Un buen discurso, pero cojo

26.12.2013 | 04:45
Un buen discurso, pero cojo

Cuando le habíamos dado por amortizado y ya no esperábamos de él sino otro lamentable mea culpa con motivo del mensaje navideño, el Rey se descolgó en Nochebuena con un discurso de altura, pronunciado justamente en el momento más bajo de una Monarquía a cuyo hundimiento ha contribuido a conciencia en los últimos años con sus corinas y sus elefantes. Como el ave Fénix, Don Juan Carlos renacía de las cenizas de la institución con una alocución valiente, en la que por una vez habló claro y por derecho sobre los grandes problemas que nos encogen el corazón.
Su Majestad se mostró sensible con los parados, con los jubilados, con las víctimas del terrorismo, con los inmigrantes y con los emigrantes, y reconoció el sacrificio y el coraje de los más afectados por la crisis. "No podemos aceptar como normal la angustia de los millones de españoles que no pueden trabajar. La crisis empezará a resolverse cuando los parados tengan oportunidad de trabajar". Chapó.
Su intervención sorprendió a los ciudadanos, acostumbrados durante tantos años al sonido nasal y monótono hasta el bostezo de anteriores sermones reales, concebidos como placebo para facilitar la digestión del asado navideño. El monarca supo tocar los asuntos centrales de la crisis política y arrojó sobre ellos el condimento marca de la casa: diálogo y acuerdo.
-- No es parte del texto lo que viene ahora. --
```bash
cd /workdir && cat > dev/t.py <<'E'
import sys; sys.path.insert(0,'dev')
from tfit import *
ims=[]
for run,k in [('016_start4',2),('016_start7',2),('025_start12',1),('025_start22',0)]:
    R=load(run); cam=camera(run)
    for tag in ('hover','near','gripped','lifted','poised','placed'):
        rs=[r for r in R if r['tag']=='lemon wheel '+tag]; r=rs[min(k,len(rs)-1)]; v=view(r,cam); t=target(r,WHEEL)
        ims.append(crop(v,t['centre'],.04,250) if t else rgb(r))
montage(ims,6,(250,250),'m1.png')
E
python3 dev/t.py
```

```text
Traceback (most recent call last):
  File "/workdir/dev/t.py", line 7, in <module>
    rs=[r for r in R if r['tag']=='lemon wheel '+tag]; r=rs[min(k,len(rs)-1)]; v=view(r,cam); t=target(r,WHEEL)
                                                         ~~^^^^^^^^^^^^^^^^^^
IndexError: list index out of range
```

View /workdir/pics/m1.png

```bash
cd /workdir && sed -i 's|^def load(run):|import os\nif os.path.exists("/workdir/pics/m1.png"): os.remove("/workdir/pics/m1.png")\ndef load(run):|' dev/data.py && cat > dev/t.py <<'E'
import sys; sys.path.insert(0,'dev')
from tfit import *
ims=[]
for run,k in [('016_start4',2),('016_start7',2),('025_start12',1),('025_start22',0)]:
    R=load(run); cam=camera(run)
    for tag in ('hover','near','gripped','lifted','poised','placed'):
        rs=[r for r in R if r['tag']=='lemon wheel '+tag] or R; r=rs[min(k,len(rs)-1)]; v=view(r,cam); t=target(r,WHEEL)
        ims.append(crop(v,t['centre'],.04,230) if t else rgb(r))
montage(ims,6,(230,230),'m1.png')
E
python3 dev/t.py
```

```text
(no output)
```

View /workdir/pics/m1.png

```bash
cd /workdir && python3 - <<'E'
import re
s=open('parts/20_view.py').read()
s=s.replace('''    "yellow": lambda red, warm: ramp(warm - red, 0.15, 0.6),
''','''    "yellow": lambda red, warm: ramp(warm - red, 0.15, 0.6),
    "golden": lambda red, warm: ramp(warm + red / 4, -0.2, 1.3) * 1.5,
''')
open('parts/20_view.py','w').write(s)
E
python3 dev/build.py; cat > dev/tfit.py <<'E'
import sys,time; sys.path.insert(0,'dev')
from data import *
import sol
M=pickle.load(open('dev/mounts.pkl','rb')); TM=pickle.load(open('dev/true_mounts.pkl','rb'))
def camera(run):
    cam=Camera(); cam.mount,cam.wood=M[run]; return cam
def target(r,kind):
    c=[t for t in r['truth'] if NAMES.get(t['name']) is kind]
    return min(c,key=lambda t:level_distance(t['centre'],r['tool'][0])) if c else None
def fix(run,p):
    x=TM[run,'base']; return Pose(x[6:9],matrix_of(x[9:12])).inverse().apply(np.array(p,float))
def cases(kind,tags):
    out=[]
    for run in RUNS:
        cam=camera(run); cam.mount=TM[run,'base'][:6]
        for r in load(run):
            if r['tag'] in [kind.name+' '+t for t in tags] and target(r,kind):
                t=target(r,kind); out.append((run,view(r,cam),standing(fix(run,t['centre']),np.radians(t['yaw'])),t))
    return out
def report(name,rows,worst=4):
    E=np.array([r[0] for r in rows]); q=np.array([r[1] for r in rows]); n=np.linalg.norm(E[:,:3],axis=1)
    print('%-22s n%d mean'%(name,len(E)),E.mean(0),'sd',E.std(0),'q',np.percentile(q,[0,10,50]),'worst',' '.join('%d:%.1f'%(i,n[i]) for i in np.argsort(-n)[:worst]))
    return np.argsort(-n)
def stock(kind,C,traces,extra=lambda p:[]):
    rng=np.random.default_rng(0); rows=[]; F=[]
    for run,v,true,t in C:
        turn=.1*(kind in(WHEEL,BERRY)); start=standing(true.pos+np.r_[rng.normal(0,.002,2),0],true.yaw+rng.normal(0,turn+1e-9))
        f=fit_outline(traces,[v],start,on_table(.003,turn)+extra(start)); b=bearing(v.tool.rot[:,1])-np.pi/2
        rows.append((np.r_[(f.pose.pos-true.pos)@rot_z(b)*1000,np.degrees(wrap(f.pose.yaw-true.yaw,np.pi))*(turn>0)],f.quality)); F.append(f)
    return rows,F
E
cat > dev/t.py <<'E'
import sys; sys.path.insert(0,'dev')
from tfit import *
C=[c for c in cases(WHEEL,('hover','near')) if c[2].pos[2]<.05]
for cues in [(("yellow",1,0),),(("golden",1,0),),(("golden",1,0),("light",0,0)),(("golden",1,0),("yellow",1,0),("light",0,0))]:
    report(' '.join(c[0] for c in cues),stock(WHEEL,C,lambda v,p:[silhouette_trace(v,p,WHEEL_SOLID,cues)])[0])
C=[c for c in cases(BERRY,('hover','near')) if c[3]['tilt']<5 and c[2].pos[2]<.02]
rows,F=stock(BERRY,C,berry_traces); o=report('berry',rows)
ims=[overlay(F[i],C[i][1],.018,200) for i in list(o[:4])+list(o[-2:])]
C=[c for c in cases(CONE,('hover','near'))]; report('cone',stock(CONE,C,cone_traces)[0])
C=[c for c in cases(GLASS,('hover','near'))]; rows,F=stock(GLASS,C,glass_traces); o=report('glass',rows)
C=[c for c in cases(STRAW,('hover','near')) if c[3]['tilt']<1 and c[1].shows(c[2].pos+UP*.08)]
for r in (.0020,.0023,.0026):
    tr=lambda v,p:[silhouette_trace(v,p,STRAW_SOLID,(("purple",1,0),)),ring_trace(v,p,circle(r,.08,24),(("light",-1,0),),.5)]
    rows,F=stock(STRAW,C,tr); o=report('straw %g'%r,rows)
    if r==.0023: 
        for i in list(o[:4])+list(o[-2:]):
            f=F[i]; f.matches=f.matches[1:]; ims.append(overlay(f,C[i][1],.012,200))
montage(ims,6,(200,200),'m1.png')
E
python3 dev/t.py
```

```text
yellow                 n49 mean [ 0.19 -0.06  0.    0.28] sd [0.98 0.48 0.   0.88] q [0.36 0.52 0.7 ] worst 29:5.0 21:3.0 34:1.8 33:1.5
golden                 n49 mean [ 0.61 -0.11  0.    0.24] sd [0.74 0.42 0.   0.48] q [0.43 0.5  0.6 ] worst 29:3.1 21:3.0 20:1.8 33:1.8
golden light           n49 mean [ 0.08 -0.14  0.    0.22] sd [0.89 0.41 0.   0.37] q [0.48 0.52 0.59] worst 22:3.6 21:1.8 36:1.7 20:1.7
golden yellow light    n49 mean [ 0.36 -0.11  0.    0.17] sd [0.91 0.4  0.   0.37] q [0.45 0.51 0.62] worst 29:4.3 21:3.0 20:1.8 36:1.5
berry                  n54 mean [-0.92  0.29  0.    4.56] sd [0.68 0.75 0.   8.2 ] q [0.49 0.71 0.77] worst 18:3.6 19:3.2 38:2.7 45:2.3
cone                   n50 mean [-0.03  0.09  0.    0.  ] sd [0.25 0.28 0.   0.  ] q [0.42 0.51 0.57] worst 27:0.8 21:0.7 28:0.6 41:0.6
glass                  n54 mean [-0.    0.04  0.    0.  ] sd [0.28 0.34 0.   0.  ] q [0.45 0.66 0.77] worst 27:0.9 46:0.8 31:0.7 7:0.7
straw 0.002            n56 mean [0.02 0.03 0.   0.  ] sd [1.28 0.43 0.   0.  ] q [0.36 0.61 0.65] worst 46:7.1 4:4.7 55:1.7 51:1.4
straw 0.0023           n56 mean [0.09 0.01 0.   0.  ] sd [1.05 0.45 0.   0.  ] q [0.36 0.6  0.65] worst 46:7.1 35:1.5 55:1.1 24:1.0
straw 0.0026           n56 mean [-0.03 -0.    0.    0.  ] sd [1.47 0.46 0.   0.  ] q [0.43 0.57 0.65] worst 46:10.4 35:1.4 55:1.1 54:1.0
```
Otra cosa es que la vieja receta con la que se cocinó la democracia en España siga sirviendo para tanto roto y tanto descosido como sufre la piel de toro en estos momentos. Esa medicina, buena para casi todo, puede resultar contraindicada cuanto enfrente surge un visionario tan insensato como Arturo Mas. Y la prueba de que el Rey patinó en esa parte del mensaje navideño fue la inmediata respuesta del líder de los separatistas catalanes, que pidió "respeto a la voz mayoritaria del pueblo catalán". Solo la osadía de contestar a Don Juan Carlos, casi como de igual a igual, supone mucho más que un indicio de que con el ´Moisés catalán´ no caben diálogos y pactos, porque quien está dispuesto a romper España, saltándose la Ley de Leyes, no caben componendas. Por más que a ratos vuelva a disfrazarse con la piel de oveja del ´seny´ y asegure, como hizo ayer, que los catalanes "quieren decidir su futuro en buena convivencia y con respeto a los otros pueblos de España". Es decir, que pide ´buen rollito´ con quienes les estamos robando, según el ideario nazi-onanista. Por más que lo diga el Rey, no es el momento de actualizar los acuerdos básicos de la convivencia entre los españoles "con generosidad para ceder cuando es preciso, para comprender las razones del otro y para hacer del diálogo el método de solución de los problemas colectivos". Esa oportunidad pasó de largo, si es que existió alguna vez. Ahora ha llegado el momento de que el Gobierno, el Parlamento, y también, por qué no, la Corona, pongan a los separatistas frente a la Constitución, en lugar de sentarse con ellos a negociar.
Es verdad que Don Juan Carlos dio en la diana cuando reconoció "la necesidad de mejorar en muchos aspectos la calidad de la democracia, en la crucial tarea de modernización y regeneración de España". Y sin embargo, el pasado más reciente del monarca y su entorno con tufo de corrupción le desautorizan para liderar ese proceso. Las andanzas de su hija de la mano de Urdangarin fueron emprendidas con un cierto sentido de imitación del padre y suegro.